• 7461
    daha önce bir başka konuda da belirtmiştim. tatminsiz insanlardan oluşan bir kitledir genel itibariyle. takım 8 maç üst üste kazanır. yirmi sene sonra feneri kadıköy'de yener. istim üstünde iken pandemi olur, en kritik beşiktaş maçını seyircisiz oynar. futbola ara verilir. sakat oyuncularından başa oynayacak takım kurarsın adeta. yöneticisi, teknik direktörü covid olur. başkanı beyin ameliyatı geçirir. bir yandan hakemler doğrar. lig lideri karşısında bu kadar eksikle deplasmanda çok iyi futbol oynar ama berabere kalır. taraftar 9 sezonda 8 şampiyonluk yaşamış teknik direktörden başlar eleştirmeye. galatasaray sevgisinden, heyecandan kalp krizi geçirme ihtimali en yüksek adamlardan birini, takımın sıkıştığı her anda elini cebine atan yöneticiyi eleştirir. kulübü daö zulmünden kurtaran, mide kanseri, beyin tümörü vs ne kadar illet varsa onlarla uğraşıp bir hafta sonra kamera karşısında galatasaray'ın menfaatini savunan başkanı eleştirir. çok sakatlanıyor diye futbolcusunu eleştirir. ligin gol kralı olan futbolcusunu eleştirir. oyuncunun sözleşmesinin altı ay dondurulmasını eleştirir. altı ay sözleşmesi dondurulan oyuncusunu hemen iyi oynamıyor diye eleştirir. kazansa da fark etmez takım neden 4-4-2 oynamıyor diye eleştirir. genç oyuncular neden oynatılmıyor diye eleştirir. genç yaşlı demeden oyuncuyu üst üste ikinci üçüncü hatasında hemen eleştirir.

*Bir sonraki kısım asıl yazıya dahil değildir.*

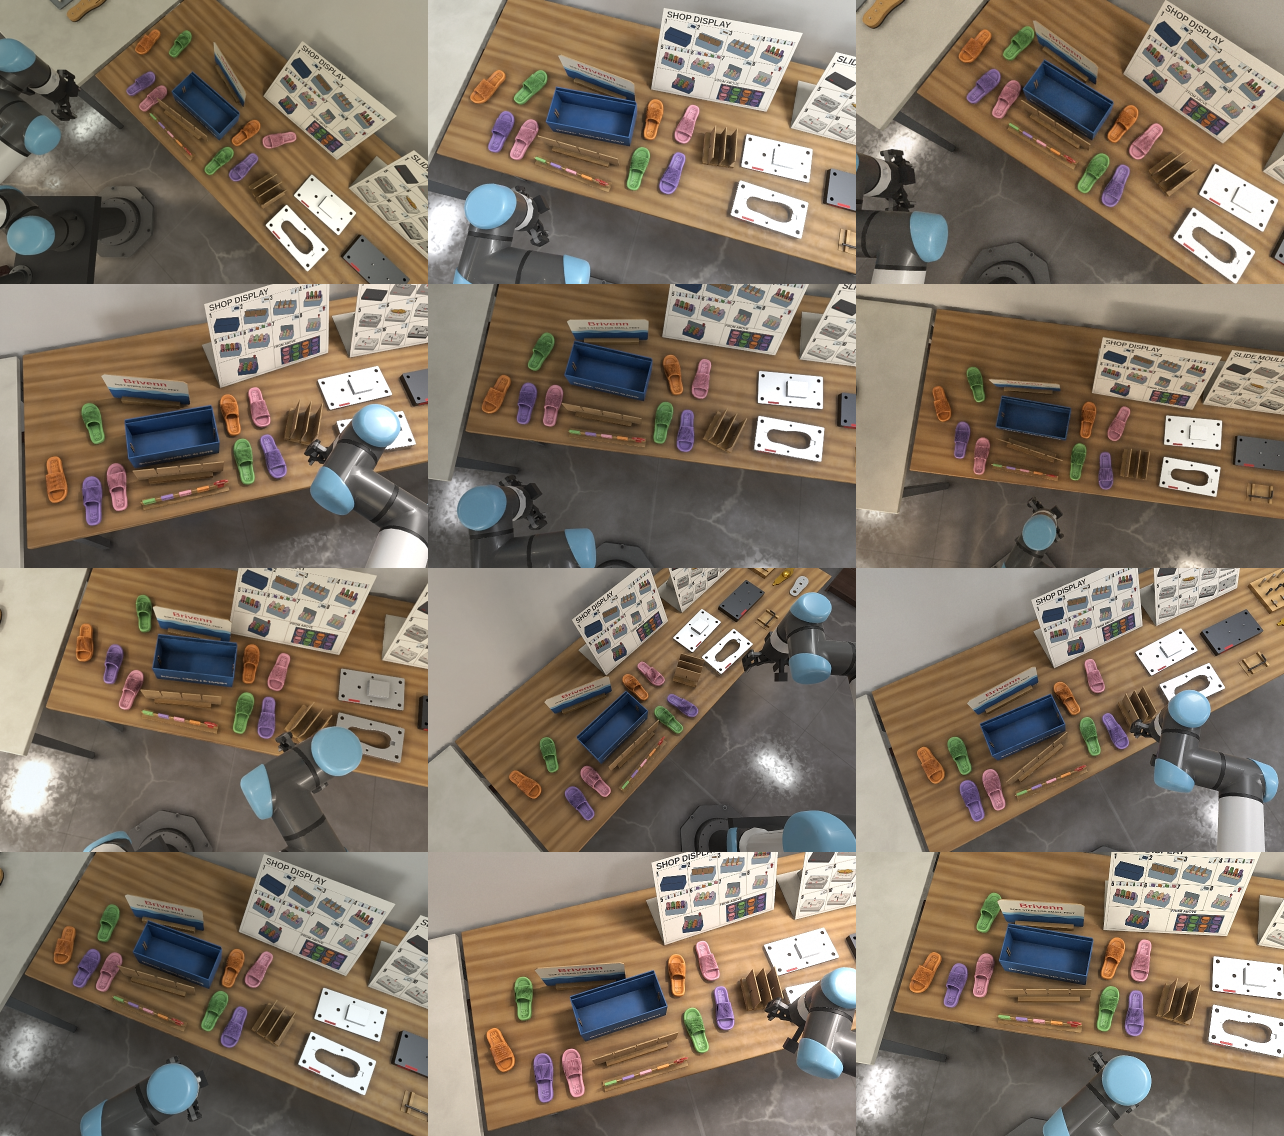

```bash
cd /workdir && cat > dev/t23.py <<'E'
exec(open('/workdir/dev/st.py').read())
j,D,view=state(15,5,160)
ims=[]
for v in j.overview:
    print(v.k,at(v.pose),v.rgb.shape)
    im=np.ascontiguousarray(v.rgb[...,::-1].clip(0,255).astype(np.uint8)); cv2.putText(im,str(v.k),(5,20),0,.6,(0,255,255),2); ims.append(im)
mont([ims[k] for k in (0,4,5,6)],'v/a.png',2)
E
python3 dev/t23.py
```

    bunları kötü anlamda yazmadım. daha önce de belirtmiştim. bu durumun galatasaray'ı diğer takımlardan ayıran çok önemli bir özellik olduğunu düşünüyorum. fenerbahçe taraftarına bakın böyle bir şey göremezsiniz. ellerinde kalan tek teselliyi kaybettikleri sezon on kişi kalmış takımı hileyle hurdayla son dakikada yendiklerinde tatmin olur fener taraftarı. ya da bir futbolcuyu rakip takımın elinden aldıklarında. hiçbir hedefleri kalmamıştır ligde ama fark etmez. bu yüzden üzerlerindeki ölü toprağını silkeleyemezler.